Calculate the pH of the resulting solution if 25.0 mL of 0.250 M HCl(aq) is added to 35.0 mL of 0.250 M NaOH(aq).
The following solution is suggested to handle the subject “Calculate the pH of the resulting solution if 25.0 mL of 0.250 M HCl(aq) is added to 35.0 mL of 0.250 M NaOH(aq).“. Let’s keep an eye on the content below!
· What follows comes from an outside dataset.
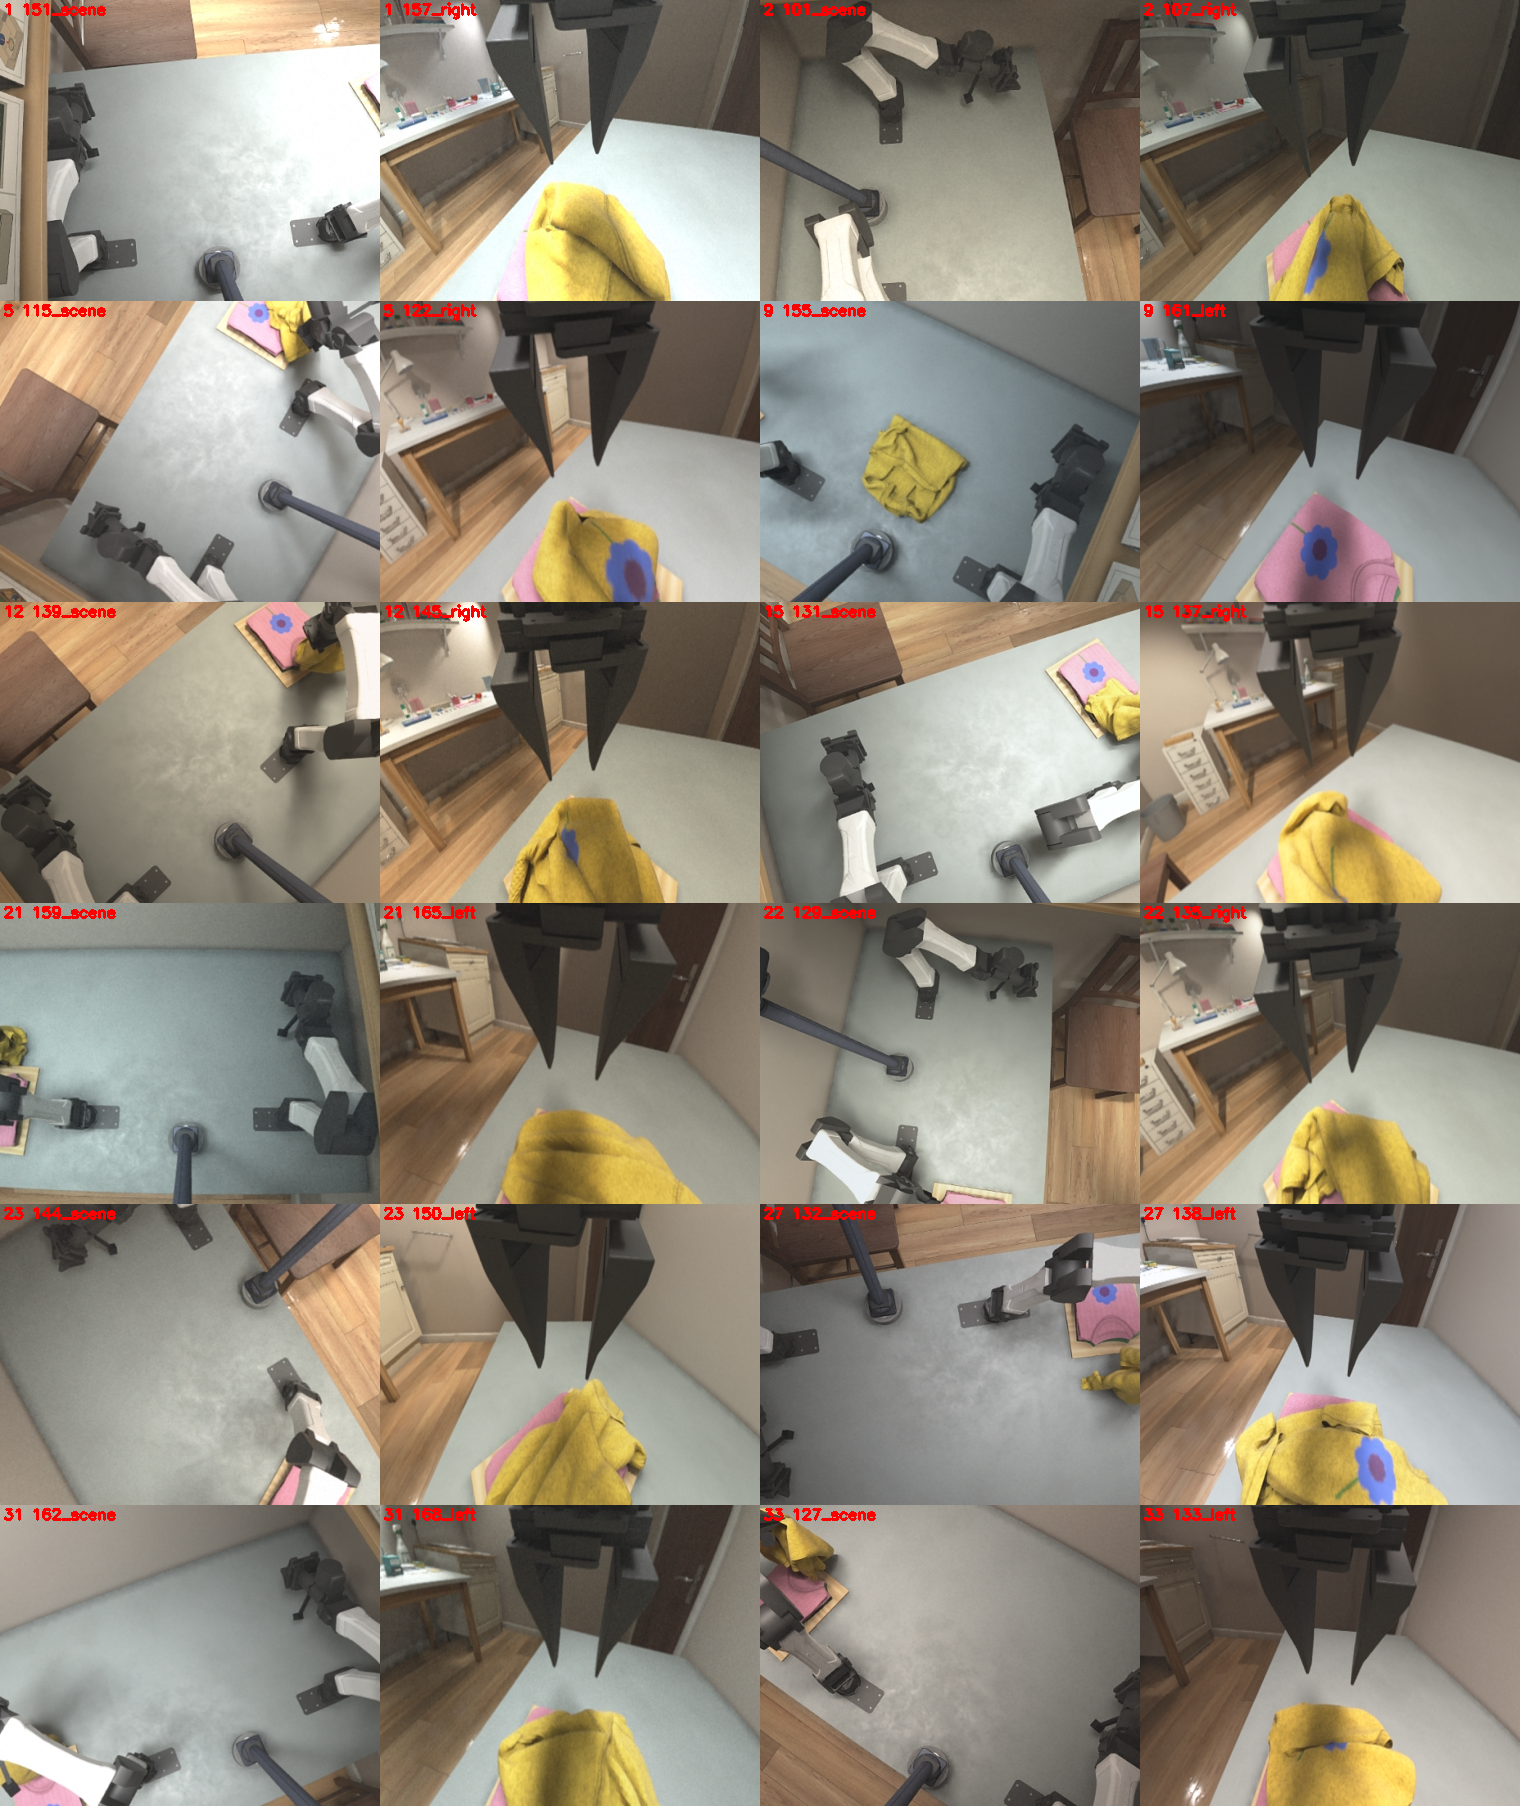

Question “Calculate the pH of the resulting solution if 25.0 mL of 0.250 M HCl(aq) is added to 35.0 mL of 0.250 M NaOH(aq).”
Calculate the pH of the resulting solution if 25.0 mL of 0.250 M HCl(aq) is added to 35.0 mL of 0.250 M NaOH(aq).
Calculate the pH of the resulting solution if 25.0 mL
of 0.250 M HCl(aq) is added to 15.0 mL of 0.350 M NaOH(aq).
No referals as the only answer unless you’re the first one.
Answer
1)
Given:
M(HCl = 0.25M
V(HCl), 25 mL
M(NaOH = 0.25M
V(NaOH = 35 mL
mol(HCl) = M(HCl) * V(HCl)
mol(HCl), = 0.25 M* 25 mL = 6.25 mg
mol(NaOH) = M(NaOH) * V(NaOH)
mol(NaOH). = 0.25 M* 35 mL = 8.75 mgmol
We have:
6.25 mol(HCl).
mol(NaOH = 8.75mmol
6.25 mmol each will react
Resting mol of NaOH =2.5 mmol
Total volume = 60.0 mL
[OH-] = Mol of Base Remaining / Volume
[OH-] = 2.5 mg/60.0 mL
4.167*10-2M
use:
pOH = -log [OH-]
= -log (4.167*10^-2)
= 1.3802
use:
PH = 14. – pOH
= 14 – 1.3802
= 12.6198
Answer: 12.62
2)
Given:
M(HCl = 0.25M
V(HCl), 25 mL
M(NaOH = 0.35M
V(NaOH = 15 mL
mol(HCl) = M(HCl) * V(HCl)
mol(HCl), = 0.25 M* 25 mL = 6.25 mg
mol(NaOH) = M(NaOH) * V(NaOH)
mol(NaOH), = 0.35 M * 15. mL = 5.25mmol
We have:
6.25 mol(HCl).
mol(NaOH = 5.25mmol
5.25 mmol each will react
Resting mol of HCl = 1.0 mmol
Total volume = 40.0 mL
[H+] = Mol of remaining acid / volume
[H+] = 1 mg/40.0 mL
= 2.5*10-2M
use:
pH = -log [H+]
= -log (2.5*10^-2)
= 1.6021
Answer: 1.60
Conclusion
Above is the solution for “Calculate the pH of the resulting solution if 25.0 mL of 0.250 M HCl(aq) is added to 35.0 mL of 0.250 M NaOH(aq).“. We hope that you find a good answer and gain the knowledge about this topic of Ph.